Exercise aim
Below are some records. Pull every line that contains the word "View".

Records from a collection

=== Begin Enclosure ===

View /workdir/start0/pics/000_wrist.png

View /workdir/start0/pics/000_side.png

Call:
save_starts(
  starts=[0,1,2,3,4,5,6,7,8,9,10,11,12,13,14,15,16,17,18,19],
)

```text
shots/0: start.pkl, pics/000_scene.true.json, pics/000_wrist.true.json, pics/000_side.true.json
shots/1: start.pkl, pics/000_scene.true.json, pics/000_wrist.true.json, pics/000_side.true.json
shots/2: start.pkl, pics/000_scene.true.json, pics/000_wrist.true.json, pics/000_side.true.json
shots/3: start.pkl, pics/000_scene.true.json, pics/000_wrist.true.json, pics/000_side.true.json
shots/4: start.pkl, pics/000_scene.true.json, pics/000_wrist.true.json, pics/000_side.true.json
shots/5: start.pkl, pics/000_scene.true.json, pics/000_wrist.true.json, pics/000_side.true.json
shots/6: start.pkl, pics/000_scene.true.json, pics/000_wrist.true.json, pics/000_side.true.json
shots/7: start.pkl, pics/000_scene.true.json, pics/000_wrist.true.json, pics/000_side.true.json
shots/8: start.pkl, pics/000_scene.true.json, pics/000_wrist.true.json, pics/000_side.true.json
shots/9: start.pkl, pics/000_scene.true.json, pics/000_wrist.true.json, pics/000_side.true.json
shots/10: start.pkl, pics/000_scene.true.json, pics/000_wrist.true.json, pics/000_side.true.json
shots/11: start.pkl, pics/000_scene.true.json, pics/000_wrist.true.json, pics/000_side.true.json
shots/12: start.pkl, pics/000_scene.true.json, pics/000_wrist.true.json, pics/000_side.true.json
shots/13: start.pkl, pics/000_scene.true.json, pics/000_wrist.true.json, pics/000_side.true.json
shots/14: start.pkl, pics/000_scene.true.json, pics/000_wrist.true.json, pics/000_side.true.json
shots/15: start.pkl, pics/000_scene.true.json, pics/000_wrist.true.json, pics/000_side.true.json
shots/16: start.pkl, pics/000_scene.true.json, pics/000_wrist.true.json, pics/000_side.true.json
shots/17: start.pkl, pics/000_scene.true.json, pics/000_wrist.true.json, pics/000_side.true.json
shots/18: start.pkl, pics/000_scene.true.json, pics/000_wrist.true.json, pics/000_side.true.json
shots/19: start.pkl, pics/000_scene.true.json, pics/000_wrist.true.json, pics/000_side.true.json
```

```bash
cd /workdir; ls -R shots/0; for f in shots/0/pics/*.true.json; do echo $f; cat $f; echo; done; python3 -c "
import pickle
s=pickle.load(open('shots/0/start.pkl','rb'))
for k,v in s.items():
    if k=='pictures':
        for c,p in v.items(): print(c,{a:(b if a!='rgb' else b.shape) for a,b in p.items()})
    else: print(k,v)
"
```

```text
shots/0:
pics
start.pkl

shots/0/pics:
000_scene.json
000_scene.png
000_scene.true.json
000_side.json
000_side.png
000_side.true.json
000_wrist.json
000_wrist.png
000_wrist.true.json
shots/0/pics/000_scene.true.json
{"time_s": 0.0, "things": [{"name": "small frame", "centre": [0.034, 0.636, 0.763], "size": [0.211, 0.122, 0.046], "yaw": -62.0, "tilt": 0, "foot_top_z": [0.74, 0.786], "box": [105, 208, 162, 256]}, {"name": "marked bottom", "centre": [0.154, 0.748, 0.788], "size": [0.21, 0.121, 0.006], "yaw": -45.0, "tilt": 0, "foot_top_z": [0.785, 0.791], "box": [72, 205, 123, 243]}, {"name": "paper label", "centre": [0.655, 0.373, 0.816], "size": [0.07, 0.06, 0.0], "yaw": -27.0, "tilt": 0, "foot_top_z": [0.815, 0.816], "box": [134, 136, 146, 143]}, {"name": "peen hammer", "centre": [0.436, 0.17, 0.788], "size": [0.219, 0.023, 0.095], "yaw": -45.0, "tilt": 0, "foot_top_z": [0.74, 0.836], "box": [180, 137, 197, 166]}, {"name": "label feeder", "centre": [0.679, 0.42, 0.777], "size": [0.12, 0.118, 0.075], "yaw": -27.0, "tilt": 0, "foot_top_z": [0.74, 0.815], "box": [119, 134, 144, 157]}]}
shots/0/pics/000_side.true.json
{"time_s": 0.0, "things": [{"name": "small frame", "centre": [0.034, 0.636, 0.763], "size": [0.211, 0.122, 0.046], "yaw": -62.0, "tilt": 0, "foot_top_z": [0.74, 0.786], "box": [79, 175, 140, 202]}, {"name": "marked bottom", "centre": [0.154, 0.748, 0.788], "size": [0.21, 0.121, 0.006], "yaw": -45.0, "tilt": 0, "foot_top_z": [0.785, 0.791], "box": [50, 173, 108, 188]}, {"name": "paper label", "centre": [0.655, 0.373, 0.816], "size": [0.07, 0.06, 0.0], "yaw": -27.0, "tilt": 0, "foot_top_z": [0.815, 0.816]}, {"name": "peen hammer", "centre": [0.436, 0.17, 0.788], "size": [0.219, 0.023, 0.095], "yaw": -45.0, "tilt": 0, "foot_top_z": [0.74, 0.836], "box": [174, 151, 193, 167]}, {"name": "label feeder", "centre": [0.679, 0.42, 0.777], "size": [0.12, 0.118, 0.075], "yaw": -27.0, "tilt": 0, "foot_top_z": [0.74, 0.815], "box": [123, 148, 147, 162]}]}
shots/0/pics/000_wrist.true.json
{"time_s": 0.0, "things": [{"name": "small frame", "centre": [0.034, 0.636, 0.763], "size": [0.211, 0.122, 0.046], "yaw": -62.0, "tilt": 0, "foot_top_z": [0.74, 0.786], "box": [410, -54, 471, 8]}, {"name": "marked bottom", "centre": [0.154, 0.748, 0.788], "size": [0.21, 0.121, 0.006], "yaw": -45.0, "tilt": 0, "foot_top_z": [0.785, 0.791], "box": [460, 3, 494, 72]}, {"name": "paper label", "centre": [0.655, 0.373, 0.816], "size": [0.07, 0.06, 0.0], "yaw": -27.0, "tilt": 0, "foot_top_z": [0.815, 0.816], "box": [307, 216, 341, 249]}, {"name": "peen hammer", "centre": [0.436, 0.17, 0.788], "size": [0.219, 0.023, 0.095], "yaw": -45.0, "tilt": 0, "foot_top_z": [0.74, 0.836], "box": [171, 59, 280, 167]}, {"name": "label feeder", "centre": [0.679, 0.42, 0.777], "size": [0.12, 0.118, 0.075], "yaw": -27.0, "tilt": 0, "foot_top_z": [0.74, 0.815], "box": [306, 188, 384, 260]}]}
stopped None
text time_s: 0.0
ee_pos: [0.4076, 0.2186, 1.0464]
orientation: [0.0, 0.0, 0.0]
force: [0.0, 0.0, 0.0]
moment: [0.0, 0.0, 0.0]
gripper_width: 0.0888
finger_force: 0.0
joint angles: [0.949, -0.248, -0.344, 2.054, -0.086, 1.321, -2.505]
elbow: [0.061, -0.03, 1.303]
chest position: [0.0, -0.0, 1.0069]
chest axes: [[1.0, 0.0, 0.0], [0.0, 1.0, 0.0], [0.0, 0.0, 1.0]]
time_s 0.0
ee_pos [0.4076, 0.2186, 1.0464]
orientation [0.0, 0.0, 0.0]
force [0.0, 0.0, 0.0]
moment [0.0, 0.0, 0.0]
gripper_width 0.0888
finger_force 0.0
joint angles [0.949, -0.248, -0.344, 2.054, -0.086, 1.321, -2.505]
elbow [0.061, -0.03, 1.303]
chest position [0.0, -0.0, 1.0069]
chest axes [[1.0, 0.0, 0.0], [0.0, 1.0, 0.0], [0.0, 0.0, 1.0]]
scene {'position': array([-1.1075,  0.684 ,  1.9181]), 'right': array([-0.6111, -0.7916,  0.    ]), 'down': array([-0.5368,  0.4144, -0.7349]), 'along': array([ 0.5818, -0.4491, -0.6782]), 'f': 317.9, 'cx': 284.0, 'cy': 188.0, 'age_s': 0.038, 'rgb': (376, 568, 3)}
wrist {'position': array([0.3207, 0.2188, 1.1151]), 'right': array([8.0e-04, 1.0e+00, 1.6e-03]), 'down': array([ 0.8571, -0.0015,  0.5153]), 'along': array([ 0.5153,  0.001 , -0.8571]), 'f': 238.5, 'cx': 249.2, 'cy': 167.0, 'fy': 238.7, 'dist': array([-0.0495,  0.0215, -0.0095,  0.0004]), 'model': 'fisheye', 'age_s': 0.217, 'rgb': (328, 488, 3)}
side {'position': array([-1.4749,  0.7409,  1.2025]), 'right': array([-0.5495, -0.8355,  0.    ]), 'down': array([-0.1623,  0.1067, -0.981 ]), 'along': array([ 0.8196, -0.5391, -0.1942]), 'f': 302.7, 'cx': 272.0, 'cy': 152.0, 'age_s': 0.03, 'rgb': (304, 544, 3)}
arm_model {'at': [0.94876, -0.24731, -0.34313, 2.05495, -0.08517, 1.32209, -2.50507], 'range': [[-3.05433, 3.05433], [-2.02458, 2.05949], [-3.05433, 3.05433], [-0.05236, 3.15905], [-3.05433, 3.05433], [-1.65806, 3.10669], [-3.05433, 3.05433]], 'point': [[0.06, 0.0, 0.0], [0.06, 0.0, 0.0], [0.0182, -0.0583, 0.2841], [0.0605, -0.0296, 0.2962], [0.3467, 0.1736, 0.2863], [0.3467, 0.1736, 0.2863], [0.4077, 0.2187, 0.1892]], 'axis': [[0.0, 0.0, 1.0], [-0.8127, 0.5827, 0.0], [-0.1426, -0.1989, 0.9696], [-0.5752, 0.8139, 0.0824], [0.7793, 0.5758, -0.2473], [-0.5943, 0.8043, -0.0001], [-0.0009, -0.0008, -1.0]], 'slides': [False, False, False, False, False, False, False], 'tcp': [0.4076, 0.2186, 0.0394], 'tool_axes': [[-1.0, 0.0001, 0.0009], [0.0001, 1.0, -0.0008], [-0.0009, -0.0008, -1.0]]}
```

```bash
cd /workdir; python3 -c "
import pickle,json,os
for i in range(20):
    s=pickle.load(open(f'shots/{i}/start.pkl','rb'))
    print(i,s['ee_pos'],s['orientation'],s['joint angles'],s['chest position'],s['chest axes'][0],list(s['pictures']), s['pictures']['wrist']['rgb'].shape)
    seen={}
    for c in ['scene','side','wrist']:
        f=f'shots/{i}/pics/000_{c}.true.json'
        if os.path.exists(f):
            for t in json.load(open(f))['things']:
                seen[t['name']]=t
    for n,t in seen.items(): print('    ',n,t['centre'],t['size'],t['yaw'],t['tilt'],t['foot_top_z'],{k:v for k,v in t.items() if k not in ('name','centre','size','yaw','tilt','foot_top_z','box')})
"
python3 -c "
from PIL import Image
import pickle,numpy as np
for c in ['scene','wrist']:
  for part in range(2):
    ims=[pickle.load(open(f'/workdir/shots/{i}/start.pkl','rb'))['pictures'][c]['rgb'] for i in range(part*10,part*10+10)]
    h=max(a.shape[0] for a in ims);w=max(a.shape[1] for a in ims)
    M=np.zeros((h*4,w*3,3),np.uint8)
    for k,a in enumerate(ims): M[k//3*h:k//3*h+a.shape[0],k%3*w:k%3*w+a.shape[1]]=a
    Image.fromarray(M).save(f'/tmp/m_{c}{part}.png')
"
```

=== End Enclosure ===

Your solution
View /workdir/start0/pics/000_wrist.png
View /workdir/start0/pics/000_side.png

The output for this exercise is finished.